Кто-нибудь другой на его месте использовал бы исключительный свой дар для заработка — подался бы в странствующие чудотворцы либо шарлатаны, но пану Антонию, довольно было людского почета и восхищения. Единственно, что он себе позволял, так это бескорыстные «эксперименты» в кругу коллег или хороших знакомых, повергающие зрителей в оторопь. Без всяких признаков боли держал, например, на голой ладони минут по пятнадцать и дольше пылающие угли, а когда бросал их снова в огонь, на руке не оставалось ни следа ожогов.
Не меньший восторг вызывало его умение передавать свою огнестойкость другим. Стоило ему подержать человека за руку, как тот на какое-то время становился нечувствительным к огню. Группа местных врачей заинтересовалась им и предложила дать несколько «сеансов» за солидную плату. Чарноцкий возмущенно отверг предложение и после этого долго не показывал свои опыты даже в узком кругу.
Рассказывали о нем и другие прелюбопытнейшие истории. Пожарные из тех, что служили под его Началом уже немало лет, заверяли всеми святыми, что Огнестойкий на пожарах двоится и троится: не раз, мол, замечали его среди бушующего пожара одновременно в двух-трех самых опасных местах. Кшиштоф Случ, хорунжий дружины, клялся и божился, что однажды, когда пожар уже шел на убыль, своими глазами видел в глубине уцелевшего эркера три фигуры пана Антония, похожие между собой как близнецы, — они слились в одну, и пан Чарноцкий сошел себе как ни в чем не бывало по лестнице.
Сколько в этих пересудах было правды, а сколько фантастических домыслов — как знать. Одно несомненно — Чарноцкий был человеком необыкновенным и как бы созданным для борьбы со зловредной стихией.
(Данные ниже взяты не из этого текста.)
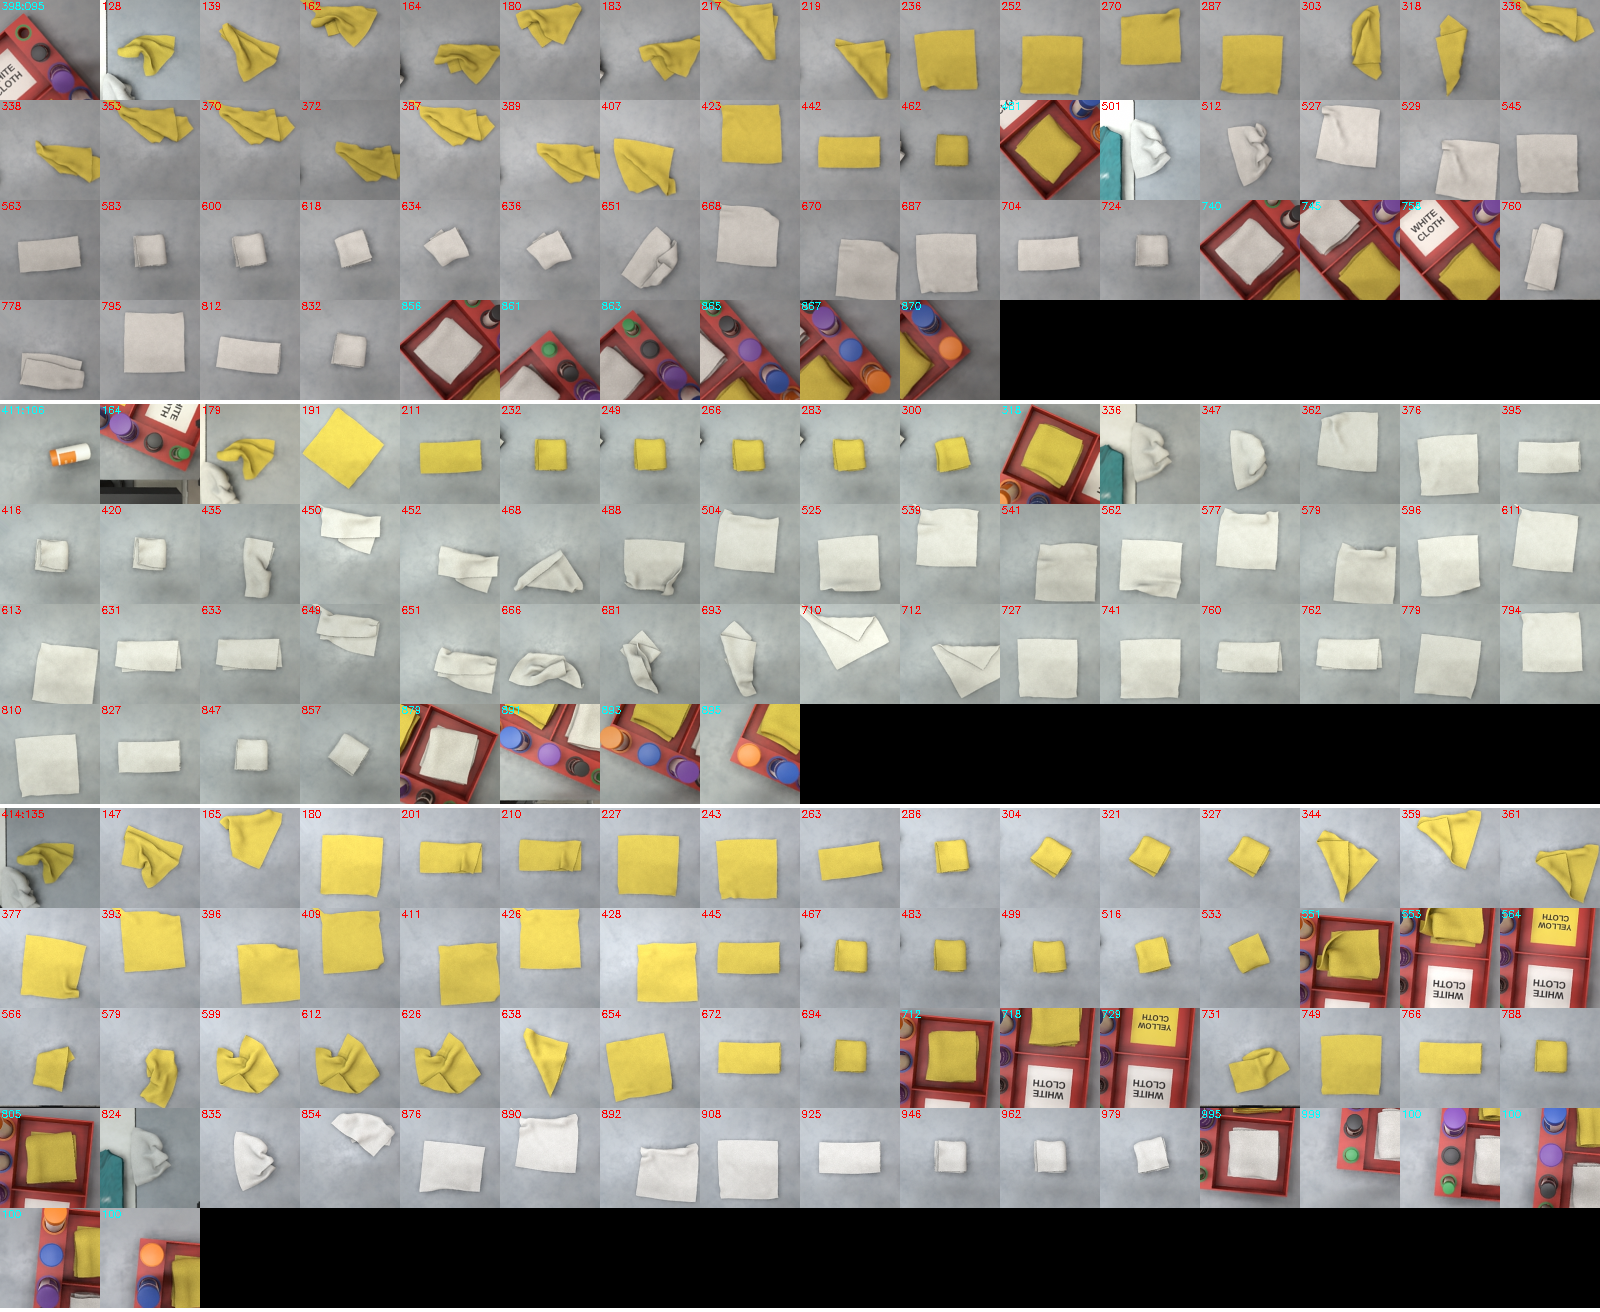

Он и сражался с нею — все ожесточенней, сознавая свою силу, совершенствуя из, года в год методы защиты, возводя все новые преграды на пути всепожирающего огня.
Со временем эта борьба сделалась для Чарноцкого смыслом жизни; дня не проходило, чтобы он не изобрел еще один надежный способ пожарной профилактики. Вот и сегодня, этим жарким июльским полднем, он просматривал последние записи, сортировал материал, накопленный для будущей книги о пожарах и противопожарных мерах. А задумал Чарноцкий обширное двухтомное собрание, плод многолетних исследований.
Попыхивая ароматной кубинской сигарой, Чарноцкий размышлял над общим планом книги, очередностью глав…
Докурив сигару, он загасил ее в пепельнице и с довольной улыбкой встал с дивана.
— Неплохо! — похвалил он себя, удовлетворенный прикидками. — Все вроде бы в порядке.
И, переодевшись, отправился в любимое свое кафе на шахматную партию…
Прошло несколько лет. Деятельность Антония Чарноцкого набирала вес и размах. О нем говорили не только в Ракшаве. Об Огнестойком заговорили далеко за пределами родного города. Люди наезжали из дальних сторон, чтобы повидать его и воздать должное. Его книга о пожарах получила широкий резонанс, и не только среди пожарных; за короткое время вышло несколько переизданий.
Но не так уж гладко все шло. Неуемный начальник стражи, лично принимая участие в операциях, уже не раз пострадал на пожарах..
Когда полыхали дровяные склады в Вителувке, неожиданно рухнула горящая балка и ему серьезно повредило правую ключицу; при двух других вызовах обвалился потолок, ранив его в ногу и плечо; а последним рождественским постом он чуть было не потерял правую руку: тяжелый крепежный брус из железа упал с самой верхотуры и задел его концом — еще миллиметр-другой, и кость раздробило бы начисто…
Молодчина Чарноцкий относился к своим злоключениям на редкость хладнокровно.
— Насчет огня спасовали, вот и швыряются балками, — говаривал он с пренебрежительной усмешкой.
Но пожарные в последнее время следили за каждым его шагом и не позволяли слишком глубоко нырять в огонь, особенно в местах, грозящих обвалом. И все же опасность подстерегала его с удивительным постоянством, причем там, где ее менее всего можно было ожидать. Казалось, разрушительные силы притягиваются самим присутствием Чарноцкого: рядом с ним ни с того ни с сего падали едва тронутые огнем бревна, валились не охваченные еще пламенем потолочные настилы, сыпались обломки величиной с пушечные ядра, иногда же на то место, где стоял Чарноцкий, вдруг обрушивались увесистые каменные глыбы.
А пан Антоний знай себе ухмылялся в усы, невозмутимо попыхивая сигарой. Зато его товарищи озабоченно хмурились и опасливо отходили подальше. До них наконец дошло, что соседство с ним небезопасно.
Случалось и еще кое-что в таком роде, но уже в самом жилище их начальника, а потому никто об этом не знал.